During 12 years as University at Buffalo president, William R. Greiner pushed forward a series of high-profile initiatives to boost the school's academics and student life.

Now, with Greiner announcing Monday that he will step down this summer, the question remains whether his successor will continue a spectrum of programs that deeply affect the region. UB Provost Elizabeth D. Capaldi said she is interested in the president's job. She is considered the early favorite, but people on and off campus wonder if she shares Greiner's priorities.

"We're all eager and anxious about who will replace him," said Assemblyman Sam Hoyt, D-Buffalo, whose district includes the South Campus.

Under Greiner, UB saw the construction of hundreds of student apartments, along with an arts center and a Starbucks. Faculty brought in millions of dollars more in federal research awards.

But while the university's football team moved up to Division I-A and into a new stadium, it continues to lose. A $300 million high-tech bioinformatics center also was founded, part of a UB effort to boost the local economy, but any payoff from that is years away.

"I think the job Bill was doing is incomplete," said Lewis G. Mandell, a UB professor and former Management School dean.

Whatever course the next UB president follows will have a profound effect on the region. UB, with about 26,000 students and 5,400 full-time employees, has an estimated annual impact of $1.25 billion on the local economy, according to the university.

See Greiner Page A5
Greiner: Officials want to see
reinvention of South Campus
Continued from Page A1
Capaldi won't simply be handed the job. The UB Council first must conduct a search, then make a recommendation to the State University of New York board of trustees, which has the final say.

Greiner, in a message to the university community released Monday, said he's willing to stay on past his June 30 retirement date if requested to by SUNY Chancellor Robert L. King.

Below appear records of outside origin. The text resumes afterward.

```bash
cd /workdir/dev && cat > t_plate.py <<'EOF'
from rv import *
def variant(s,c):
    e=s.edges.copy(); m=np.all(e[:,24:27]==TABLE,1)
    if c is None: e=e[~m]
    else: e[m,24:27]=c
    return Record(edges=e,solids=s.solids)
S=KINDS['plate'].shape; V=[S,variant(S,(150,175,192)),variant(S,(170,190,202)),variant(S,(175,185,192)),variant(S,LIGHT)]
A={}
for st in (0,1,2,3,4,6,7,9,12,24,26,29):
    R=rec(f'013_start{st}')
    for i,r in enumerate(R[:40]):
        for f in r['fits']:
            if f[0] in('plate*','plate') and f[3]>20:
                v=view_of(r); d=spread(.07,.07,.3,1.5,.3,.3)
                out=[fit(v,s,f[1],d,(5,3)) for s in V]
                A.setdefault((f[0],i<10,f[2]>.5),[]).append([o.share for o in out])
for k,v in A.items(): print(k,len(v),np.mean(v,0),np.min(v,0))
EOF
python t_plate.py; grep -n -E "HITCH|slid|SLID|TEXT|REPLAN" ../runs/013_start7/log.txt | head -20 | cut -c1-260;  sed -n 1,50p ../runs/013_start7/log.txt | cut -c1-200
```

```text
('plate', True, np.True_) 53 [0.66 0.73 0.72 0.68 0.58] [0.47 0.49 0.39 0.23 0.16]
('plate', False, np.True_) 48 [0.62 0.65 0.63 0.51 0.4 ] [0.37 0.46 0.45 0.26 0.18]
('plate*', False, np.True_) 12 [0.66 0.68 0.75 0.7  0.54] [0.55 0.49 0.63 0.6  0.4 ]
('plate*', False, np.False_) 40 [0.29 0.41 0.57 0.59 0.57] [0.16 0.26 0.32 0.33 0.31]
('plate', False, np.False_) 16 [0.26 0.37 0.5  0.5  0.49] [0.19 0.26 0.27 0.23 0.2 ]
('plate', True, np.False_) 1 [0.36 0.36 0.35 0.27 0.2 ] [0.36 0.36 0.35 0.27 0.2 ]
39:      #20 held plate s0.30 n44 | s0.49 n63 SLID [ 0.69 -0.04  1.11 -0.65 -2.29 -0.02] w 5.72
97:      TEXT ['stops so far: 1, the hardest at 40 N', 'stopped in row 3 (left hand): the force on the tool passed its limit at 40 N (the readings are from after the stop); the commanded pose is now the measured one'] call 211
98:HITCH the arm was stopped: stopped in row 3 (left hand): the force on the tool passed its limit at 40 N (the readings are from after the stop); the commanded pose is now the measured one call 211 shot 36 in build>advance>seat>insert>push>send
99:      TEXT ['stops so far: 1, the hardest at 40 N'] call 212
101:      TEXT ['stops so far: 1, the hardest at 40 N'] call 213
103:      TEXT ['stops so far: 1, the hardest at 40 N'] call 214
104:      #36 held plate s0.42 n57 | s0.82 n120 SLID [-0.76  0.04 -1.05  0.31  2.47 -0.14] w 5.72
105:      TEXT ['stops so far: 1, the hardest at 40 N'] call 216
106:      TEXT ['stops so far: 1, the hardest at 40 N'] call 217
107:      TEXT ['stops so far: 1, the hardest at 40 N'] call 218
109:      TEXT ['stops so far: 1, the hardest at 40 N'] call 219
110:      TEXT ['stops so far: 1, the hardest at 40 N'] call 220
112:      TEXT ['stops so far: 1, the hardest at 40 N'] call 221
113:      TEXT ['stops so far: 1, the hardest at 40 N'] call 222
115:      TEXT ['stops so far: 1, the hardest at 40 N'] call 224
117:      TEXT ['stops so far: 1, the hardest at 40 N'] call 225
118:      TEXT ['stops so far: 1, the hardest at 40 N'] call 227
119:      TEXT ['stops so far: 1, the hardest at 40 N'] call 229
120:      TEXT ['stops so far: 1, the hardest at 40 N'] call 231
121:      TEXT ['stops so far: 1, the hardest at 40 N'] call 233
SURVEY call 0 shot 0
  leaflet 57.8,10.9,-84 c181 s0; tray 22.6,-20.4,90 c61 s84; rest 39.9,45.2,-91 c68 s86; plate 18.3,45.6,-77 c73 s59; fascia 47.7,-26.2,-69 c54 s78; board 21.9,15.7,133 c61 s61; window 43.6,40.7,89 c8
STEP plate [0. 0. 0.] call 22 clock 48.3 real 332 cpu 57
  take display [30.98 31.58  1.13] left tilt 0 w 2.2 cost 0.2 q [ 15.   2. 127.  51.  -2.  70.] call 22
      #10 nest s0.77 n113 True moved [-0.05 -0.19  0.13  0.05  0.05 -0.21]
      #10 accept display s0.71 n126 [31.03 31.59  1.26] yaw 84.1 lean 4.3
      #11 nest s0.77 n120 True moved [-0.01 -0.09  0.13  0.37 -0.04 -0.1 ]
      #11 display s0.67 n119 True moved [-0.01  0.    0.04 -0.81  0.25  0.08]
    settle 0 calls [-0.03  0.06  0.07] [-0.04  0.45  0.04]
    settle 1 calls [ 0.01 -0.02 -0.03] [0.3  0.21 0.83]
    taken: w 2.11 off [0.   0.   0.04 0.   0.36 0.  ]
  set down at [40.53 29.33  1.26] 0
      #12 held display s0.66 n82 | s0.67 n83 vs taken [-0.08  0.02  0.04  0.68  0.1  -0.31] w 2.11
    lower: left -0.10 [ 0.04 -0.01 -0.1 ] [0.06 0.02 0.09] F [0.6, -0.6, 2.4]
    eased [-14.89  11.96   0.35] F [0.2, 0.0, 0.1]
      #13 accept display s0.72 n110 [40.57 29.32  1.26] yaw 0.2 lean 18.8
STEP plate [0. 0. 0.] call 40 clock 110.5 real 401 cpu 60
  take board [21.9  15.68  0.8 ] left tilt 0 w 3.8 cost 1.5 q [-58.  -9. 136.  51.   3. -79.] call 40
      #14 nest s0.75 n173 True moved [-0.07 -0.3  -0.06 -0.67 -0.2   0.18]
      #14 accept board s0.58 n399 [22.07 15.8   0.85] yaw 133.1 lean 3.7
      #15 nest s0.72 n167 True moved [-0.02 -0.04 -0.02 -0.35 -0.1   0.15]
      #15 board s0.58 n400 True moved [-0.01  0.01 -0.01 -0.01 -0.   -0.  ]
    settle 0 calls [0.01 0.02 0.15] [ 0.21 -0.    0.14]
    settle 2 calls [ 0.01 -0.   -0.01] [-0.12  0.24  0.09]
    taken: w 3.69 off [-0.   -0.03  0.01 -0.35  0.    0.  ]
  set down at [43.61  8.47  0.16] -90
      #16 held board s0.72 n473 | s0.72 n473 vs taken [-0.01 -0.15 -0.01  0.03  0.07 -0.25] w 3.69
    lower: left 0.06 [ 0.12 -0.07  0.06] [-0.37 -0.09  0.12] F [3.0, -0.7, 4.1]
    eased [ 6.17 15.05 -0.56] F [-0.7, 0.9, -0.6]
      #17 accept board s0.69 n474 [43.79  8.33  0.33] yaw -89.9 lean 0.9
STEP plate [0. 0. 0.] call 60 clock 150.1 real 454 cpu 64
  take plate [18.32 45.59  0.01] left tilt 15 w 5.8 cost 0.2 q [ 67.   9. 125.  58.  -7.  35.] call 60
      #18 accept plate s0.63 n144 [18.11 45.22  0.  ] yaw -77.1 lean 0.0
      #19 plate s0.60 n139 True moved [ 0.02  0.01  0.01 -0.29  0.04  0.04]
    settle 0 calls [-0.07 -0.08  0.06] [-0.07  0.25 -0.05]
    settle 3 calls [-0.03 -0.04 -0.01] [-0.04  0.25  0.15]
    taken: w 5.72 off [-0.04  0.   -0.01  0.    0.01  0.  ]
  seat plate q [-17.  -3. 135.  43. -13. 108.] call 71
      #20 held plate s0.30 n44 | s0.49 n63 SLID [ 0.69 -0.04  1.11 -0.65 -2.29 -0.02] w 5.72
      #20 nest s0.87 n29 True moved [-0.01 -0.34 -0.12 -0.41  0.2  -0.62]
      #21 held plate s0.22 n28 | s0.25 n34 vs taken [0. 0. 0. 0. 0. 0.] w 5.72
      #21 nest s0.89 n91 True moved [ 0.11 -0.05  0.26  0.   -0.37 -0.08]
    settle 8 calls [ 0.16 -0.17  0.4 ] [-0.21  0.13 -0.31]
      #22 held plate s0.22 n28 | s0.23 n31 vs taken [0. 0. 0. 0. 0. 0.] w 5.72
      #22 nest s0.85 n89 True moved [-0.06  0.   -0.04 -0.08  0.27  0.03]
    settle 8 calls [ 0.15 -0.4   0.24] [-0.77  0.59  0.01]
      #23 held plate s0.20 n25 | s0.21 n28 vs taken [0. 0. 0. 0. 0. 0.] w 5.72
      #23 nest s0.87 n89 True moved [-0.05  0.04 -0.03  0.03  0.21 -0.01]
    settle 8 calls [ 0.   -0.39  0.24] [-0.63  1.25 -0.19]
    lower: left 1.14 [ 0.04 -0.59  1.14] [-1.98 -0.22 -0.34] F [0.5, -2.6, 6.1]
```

Capaldi, who took over as provost in July 2000, is considered the current front-runner and is believed to be close to UB Council members, the trustees and other Albany officials.

"I want to ensure that the progress we have going here continues," Capaldi said in explaining her interest in a promotion. She cited bioinformatics and finding commercial uses for UB research as examples.

In fact, Greiner himself was UB provost and the inside candidate in 1991, when he was selected to replace Steven B. Sample, who left the UB presidency for the University of Southern California.

Leaving 'a better place'

Greiner, 68, has served at UB for 35 years, since joining the Law School faculty in 1967. He held several administrative positions before being named UB's 13th president.

"As provost and president I have done my best to support and supplement the work of the UB family so that we might leave UB a better place for those (who) will follow," Greiner said in his message. He did not return a phone call seeking comment.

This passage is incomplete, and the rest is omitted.